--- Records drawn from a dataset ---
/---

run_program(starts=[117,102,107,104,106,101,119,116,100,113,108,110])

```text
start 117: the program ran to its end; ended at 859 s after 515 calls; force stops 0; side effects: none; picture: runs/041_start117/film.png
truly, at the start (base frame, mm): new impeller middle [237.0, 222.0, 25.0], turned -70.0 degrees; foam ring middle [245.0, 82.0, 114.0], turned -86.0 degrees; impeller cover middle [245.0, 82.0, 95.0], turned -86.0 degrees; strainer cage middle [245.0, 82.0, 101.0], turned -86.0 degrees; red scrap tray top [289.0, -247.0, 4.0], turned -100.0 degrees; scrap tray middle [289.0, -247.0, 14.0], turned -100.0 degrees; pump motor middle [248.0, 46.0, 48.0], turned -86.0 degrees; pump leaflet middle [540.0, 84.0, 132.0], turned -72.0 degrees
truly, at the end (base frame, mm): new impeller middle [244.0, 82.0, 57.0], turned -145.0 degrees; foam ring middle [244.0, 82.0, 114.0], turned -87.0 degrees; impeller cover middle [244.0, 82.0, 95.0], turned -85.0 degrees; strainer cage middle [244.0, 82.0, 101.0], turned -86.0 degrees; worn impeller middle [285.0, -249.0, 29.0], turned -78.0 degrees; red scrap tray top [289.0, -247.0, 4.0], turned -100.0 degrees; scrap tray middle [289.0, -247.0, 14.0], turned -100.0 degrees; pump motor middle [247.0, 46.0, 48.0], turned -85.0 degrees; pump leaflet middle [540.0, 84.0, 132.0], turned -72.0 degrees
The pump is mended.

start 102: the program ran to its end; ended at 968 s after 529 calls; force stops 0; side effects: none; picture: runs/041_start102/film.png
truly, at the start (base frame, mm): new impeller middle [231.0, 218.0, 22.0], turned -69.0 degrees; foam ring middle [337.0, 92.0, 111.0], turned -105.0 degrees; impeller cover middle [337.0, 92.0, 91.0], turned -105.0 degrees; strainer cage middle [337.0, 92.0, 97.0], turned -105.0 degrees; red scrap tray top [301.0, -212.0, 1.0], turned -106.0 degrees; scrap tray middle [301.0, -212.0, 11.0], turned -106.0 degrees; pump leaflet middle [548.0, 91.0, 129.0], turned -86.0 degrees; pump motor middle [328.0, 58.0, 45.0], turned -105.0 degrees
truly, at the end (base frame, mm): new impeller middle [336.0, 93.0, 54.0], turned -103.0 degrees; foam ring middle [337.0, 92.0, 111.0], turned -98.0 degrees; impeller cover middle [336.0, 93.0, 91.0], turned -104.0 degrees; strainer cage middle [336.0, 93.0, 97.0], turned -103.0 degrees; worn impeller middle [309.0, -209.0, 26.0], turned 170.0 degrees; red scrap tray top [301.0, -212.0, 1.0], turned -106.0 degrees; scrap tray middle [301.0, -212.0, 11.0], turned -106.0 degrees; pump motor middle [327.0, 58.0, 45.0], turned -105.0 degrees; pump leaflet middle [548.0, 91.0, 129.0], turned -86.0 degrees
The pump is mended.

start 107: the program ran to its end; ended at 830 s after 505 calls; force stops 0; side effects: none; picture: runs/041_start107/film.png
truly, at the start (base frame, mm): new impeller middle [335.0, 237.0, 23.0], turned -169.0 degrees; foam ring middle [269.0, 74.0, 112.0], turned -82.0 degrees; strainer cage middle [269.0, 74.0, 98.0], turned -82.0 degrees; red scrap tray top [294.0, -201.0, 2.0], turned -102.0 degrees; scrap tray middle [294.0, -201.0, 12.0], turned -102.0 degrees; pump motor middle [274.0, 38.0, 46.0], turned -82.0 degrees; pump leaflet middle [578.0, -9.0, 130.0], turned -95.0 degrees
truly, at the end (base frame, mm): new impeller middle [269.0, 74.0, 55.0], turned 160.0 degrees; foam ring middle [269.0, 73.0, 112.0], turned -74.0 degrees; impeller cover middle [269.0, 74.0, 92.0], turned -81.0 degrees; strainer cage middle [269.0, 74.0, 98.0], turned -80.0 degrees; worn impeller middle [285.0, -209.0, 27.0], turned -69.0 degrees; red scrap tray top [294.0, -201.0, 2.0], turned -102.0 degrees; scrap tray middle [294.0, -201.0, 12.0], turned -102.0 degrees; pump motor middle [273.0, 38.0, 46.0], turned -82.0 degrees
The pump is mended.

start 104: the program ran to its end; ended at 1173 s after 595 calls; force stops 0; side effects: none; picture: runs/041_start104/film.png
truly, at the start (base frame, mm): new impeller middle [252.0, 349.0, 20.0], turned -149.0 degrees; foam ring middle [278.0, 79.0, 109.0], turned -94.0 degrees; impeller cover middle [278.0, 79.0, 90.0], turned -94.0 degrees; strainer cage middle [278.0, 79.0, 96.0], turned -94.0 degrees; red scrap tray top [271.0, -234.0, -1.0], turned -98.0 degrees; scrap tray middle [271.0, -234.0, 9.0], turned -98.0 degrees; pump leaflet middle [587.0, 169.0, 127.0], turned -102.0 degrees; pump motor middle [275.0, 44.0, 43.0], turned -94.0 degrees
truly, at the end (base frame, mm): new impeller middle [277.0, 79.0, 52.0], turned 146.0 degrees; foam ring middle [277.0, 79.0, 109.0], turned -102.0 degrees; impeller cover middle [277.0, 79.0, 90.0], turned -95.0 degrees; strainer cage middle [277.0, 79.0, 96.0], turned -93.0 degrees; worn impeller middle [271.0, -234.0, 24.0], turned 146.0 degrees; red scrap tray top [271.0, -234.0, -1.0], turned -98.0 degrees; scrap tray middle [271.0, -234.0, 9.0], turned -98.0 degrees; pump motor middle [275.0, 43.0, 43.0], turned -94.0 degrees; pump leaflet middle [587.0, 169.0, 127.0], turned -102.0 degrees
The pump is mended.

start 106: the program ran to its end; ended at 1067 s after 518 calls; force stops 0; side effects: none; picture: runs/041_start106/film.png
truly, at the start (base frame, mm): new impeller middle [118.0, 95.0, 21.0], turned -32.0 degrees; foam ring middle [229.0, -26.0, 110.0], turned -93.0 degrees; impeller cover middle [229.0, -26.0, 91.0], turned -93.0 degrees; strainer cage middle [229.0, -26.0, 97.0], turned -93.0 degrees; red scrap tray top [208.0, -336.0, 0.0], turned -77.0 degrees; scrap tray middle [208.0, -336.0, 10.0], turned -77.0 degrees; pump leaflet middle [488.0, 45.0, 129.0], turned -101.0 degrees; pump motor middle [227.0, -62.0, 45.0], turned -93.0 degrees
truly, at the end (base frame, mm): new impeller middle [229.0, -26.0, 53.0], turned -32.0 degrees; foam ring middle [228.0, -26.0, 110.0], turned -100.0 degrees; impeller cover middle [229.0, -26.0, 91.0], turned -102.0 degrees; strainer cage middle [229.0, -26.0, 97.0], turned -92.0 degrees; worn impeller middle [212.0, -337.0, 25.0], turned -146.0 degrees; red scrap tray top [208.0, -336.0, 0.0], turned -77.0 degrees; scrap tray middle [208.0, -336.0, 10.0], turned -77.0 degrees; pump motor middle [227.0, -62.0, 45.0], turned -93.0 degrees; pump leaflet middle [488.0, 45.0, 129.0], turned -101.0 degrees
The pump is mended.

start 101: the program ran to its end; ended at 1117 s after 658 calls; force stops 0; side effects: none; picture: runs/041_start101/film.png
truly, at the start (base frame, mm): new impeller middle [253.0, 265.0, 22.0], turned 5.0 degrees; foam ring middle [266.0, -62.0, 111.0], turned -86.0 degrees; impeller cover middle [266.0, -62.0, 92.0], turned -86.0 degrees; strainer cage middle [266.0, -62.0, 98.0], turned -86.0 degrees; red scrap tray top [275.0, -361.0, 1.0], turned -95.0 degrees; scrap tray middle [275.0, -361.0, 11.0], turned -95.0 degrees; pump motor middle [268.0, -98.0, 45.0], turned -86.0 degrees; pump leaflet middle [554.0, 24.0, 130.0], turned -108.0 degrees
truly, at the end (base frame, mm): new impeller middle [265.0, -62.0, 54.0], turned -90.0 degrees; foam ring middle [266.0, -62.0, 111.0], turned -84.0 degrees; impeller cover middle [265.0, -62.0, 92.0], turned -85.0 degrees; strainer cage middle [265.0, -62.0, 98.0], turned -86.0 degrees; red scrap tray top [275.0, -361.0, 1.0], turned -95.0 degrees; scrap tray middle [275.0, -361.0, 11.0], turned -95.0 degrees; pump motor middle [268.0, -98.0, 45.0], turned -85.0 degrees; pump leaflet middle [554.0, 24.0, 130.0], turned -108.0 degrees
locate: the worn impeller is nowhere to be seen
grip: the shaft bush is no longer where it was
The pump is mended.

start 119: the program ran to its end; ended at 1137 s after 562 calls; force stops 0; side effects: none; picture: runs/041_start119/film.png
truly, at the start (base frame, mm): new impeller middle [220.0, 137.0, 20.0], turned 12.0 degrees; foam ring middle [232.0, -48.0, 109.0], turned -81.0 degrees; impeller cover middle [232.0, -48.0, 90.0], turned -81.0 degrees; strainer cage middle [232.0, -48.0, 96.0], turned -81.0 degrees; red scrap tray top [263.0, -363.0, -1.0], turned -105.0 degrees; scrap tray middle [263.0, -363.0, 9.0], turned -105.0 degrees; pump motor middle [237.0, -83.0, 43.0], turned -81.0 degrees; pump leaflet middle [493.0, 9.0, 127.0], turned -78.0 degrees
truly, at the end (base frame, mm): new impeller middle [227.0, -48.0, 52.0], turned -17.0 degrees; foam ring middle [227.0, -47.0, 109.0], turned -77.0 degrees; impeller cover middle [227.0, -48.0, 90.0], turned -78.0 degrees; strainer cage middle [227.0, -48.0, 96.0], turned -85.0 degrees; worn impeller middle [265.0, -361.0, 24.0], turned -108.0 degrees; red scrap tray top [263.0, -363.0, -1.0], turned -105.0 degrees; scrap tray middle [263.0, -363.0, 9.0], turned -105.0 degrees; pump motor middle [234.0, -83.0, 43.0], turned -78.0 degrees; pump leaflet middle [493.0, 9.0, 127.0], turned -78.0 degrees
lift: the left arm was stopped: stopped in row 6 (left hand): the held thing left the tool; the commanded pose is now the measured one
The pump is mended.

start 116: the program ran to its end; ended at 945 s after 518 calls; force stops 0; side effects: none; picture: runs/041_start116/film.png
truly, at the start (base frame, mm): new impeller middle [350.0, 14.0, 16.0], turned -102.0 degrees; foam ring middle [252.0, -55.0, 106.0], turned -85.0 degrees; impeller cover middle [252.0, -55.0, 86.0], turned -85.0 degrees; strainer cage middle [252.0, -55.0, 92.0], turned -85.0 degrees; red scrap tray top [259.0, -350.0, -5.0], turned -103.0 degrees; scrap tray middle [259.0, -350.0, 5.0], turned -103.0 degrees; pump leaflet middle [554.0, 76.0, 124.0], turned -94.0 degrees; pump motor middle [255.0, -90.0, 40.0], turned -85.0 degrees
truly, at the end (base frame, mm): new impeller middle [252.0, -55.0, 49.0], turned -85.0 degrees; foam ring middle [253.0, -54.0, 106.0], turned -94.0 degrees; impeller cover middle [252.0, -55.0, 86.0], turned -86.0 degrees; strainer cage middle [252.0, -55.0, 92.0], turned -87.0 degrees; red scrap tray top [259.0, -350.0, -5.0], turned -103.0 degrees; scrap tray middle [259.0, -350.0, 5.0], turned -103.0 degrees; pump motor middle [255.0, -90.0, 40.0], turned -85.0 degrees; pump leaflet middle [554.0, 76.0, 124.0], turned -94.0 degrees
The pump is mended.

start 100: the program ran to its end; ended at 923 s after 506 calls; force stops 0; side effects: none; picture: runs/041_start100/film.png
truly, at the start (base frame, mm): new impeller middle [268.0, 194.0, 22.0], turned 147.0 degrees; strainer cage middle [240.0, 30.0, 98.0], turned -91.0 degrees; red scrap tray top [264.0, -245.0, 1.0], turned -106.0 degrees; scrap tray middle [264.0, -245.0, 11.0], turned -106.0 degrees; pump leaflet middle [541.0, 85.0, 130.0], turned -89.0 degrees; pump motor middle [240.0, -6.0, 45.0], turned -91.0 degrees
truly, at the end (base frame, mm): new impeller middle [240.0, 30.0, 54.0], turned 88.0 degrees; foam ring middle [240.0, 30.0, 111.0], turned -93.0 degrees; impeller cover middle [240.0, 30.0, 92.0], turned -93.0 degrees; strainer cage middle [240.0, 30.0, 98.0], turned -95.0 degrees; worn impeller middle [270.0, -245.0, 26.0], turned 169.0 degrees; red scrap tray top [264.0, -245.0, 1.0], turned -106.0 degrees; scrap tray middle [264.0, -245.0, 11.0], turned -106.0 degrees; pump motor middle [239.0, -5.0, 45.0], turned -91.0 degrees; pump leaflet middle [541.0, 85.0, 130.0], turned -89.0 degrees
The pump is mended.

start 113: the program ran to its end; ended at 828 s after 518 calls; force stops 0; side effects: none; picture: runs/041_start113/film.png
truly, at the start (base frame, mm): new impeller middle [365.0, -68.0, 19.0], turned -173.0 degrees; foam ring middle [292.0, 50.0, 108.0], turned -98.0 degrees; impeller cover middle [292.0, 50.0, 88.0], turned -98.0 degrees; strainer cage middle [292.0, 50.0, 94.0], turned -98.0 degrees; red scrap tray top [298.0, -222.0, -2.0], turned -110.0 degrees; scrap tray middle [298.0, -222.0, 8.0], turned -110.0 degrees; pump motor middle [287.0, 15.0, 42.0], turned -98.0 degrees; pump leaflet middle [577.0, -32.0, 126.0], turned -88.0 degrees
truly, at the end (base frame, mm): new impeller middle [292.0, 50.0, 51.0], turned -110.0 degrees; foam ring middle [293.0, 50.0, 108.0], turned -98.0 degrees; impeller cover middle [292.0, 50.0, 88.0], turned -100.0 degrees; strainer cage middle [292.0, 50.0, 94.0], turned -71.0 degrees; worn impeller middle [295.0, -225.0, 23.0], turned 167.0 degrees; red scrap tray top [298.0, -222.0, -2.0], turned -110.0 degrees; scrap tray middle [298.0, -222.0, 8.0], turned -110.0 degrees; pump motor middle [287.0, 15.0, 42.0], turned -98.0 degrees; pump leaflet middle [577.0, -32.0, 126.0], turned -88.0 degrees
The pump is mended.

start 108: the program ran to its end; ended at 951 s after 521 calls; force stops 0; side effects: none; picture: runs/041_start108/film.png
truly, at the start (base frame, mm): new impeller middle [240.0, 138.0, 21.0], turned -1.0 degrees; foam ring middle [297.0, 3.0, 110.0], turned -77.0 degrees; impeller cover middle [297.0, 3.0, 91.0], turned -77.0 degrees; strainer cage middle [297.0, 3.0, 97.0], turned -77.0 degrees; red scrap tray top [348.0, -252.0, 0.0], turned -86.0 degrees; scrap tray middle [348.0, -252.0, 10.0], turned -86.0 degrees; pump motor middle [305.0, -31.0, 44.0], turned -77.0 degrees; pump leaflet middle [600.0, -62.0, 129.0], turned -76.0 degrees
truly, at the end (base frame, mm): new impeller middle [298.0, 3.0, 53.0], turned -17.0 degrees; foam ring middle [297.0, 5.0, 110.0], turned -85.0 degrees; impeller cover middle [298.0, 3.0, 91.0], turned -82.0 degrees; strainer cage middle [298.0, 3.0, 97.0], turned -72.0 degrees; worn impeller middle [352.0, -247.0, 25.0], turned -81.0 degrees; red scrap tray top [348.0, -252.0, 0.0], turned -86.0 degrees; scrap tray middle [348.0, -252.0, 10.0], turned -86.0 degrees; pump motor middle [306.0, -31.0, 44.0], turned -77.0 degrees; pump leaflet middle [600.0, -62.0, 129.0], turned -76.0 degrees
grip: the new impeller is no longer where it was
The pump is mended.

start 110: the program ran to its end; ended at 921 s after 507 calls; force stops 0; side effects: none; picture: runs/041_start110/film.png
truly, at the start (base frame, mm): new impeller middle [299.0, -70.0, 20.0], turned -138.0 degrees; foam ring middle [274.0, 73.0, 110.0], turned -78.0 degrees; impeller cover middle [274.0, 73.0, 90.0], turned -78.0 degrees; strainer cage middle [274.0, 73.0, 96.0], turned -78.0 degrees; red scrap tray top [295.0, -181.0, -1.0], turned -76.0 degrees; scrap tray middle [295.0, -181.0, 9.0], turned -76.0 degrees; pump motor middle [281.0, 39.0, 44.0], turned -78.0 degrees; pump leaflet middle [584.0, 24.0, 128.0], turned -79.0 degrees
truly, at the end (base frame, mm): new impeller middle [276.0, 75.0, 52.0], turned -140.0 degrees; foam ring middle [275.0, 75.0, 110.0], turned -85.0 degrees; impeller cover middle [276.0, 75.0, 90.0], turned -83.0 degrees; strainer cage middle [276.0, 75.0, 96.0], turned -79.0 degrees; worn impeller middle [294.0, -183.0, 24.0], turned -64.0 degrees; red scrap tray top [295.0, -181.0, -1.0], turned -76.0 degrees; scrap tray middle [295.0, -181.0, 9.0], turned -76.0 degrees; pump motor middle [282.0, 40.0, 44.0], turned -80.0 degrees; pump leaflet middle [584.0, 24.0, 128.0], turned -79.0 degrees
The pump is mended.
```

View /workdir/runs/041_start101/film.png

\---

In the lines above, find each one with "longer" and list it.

grip: the shaft bush is no longer where it was
grip: the new impeller is no longer where it was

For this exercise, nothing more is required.